Theatre Review by Matthew Murray - October 29, 2015

Thérèse Raquin by Helen Edmundson, based upon the novel by Émile Zola. Directed by Evan Cabnet. Set design by Beowulf Boritt. Costume design by Jane Greenwood. Lighting design by Keith Parham. Sound design and original compositions by Josh Schmidt. Hair & wig design by Tom Watson. Fight Director J. David Brimmer. Dialect Coach Kate Wilson. Cast: Keira Knightley, Gabriel Ebert, Matt Ryan, and Judith Light, with David Patrick Kelly, Jeff Still, Mary Wiseman, Glynis Bell, Alex Mickiewicz, Sara Topham, Ray Virta.
Theatre: Studio 54, 254 West 54th Street between Broadway and 8th Avenue
Limited engagement: Through January 3, 2016
Running Time: 2 hours 30 minutes, including one intermission
Tickets: roundabouttheatre.org


Matt Ryan and Keira Knightley
Photo by Joan Marcus

You are keenly aware of water's role as both giver and taker of life across every moment of Roundabout's new version of Thérèse Raquin at Studio 54. It's not just that a teeming pool consumes the entire upstage area, though that is indeed the case. But the very air itself is suffused with it, so that no matter where you look, it's as though you're peering into or out of its murky expanse. What you see may be reflected or distorted by the waves, but you ignore the inherent reality of it at your peril.
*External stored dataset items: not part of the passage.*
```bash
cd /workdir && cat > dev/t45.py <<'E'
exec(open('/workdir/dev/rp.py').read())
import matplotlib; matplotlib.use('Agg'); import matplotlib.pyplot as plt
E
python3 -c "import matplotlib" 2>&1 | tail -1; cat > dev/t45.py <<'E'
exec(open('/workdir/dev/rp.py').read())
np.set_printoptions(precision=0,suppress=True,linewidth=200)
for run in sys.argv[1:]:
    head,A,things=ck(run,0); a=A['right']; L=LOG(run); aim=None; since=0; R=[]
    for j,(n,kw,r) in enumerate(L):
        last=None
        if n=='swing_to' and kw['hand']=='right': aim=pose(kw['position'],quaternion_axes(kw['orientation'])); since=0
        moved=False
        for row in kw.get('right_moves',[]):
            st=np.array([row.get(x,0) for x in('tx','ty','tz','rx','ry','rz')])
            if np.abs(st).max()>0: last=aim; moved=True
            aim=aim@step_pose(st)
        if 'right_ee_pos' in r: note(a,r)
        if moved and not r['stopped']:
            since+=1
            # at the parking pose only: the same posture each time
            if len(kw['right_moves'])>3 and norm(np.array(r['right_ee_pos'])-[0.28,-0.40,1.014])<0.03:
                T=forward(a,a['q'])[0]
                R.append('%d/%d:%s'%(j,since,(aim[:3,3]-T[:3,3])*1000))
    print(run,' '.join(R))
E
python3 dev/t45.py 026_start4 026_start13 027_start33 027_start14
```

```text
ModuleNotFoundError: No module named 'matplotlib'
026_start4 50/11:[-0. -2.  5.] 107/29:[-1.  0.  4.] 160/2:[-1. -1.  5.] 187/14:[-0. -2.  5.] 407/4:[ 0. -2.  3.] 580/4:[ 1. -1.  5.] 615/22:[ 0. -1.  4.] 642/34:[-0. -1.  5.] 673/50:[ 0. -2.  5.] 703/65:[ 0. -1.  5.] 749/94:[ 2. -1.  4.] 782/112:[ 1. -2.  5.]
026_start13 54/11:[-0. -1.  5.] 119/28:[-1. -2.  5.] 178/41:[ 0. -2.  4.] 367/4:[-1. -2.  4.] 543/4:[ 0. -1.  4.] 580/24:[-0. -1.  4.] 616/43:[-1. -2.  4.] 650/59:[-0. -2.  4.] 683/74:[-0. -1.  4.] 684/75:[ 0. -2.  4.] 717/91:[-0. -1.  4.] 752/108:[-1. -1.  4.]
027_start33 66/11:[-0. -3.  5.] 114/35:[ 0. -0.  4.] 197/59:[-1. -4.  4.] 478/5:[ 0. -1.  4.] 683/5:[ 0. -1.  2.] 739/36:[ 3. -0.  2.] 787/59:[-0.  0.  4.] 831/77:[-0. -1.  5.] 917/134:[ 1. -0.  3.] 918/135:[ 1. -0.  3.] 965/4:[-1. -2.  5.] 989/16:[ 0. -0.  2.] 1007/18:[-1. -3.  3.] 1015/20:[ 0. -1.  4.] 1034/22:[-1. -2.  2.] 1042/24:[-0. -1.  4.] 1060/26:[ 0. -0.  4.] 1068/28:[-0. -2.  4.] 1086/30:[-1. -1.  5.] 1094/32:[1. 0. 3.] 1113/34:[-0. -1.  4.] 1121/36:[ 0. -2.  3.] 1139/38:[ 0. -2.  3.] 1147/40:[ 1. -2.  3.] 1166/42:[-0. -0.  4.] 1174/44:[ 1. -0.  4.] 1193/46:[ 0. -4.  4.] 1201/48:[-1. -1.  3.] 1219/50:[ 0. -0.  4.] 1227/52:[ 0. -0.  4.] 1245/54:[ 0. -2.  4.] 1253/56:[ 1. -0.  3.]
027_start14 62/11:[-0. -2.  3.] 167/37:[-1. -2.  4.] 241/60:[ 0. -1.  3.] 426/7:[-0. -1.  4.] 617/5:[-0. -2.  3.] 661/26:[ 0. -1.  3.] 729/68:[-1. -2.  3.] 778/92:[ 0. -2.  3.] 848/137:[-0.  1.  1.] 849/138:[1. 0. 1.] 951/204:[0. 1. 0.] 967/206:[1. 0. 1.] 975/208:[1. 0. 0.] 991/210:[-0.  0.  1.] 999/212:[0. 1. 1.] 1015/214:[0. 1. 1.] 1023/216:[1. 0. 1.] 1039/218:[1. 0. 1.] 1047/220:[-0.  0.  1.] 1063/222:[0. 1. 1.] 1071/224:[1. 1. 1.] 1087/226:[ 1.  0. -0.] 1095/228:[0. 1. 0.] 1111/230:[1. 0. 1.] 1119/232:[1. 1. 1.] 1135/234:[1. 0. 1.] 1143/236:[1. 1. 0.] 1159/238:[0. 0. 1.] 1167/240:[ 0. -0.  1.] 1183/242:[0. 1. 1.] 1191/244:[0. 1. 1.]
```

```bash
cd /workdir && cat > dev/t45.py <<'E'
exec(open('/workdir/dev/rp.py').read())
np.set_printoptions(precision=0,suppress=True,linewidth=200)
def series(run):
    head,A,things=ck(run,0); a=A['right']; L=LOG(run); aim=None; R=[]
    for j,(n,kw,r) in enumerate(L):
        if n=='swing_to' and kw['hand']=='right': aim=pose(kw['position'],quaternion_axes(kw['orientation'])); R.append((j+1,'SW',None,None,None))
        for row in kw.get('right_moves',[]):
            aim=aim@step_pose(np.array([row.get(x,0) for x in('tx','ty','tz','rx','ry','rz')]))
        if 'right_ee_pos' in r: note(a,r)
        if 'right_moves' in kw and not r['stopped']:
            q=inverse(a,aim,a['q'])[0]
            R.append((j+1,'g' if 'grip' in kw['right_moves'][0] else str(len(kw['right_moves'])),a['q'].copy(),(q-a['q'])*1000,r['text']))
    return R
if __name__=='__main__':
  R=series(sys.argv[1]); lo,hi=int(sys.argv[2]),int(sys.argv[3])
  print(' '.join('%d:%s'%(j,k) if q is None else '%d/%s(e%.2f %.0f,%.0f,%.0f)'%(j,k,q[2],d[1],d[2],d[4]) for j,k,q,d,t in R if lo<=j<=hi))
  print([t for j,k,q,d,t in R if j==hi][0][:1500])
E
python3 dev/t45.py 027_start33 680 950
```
The motif of Beowulf Boritt's simple but transfixing set extends also to the backdrop, which in its smudgy and cheerless grey strokes recalls Monet's Impressionism at its most elemental. It's a fitting metaphor for Evan Cabnet's production, too. In taking on Helen Edmundson's new adaptation of Émile Zola's 1867 novel, Cabnet emphasizes both the richness and the hopelessness of life, to show that although there may be two sides to every story, they both ultimately lead to the same place. And when they're driven by the likes of sin, immorality, or (if you prefer) provable crime, the destination is rarely anywhere good.

Such bleakness—which also fittingly manifests itself in Jane Greenwood's suffocating but muted costumes, Keith Parham's prison-institutional lighting, and Josh Schmidt's haunting original music—adds another level of faithfulness to the already reverent script. Edmundson (whose previous Broadway writing credit was Coram Boy eight years ago) has crafted a solid, blow-by-blow translation of the novel that captures its relentless spirit as well as its plot, and the result is a fine theatre piece that stumbles only because, on a few crucial occasions, it does not go far enough.

The main story, though, remains delicious in its evocation of forbidden (or misguided?) love. Camille Raquin (Gabriel Ebert) and his cousin Thérèse (Keira Knightley) were raised together by Camille's mother after the death of Thérèse's parents. Madame Raquin (Judith Light) decides, once the two are of legitimate age, that it's best they marry. Thérèse, alas, is not in love with the sickly Camille, whom she sees as suppressing her emotional potential. So when he moves the family from a tiny village on the Seine to Paris, where he'll work in an office and she'll run a hat shop, for her it's another wall and not legitimate freedom.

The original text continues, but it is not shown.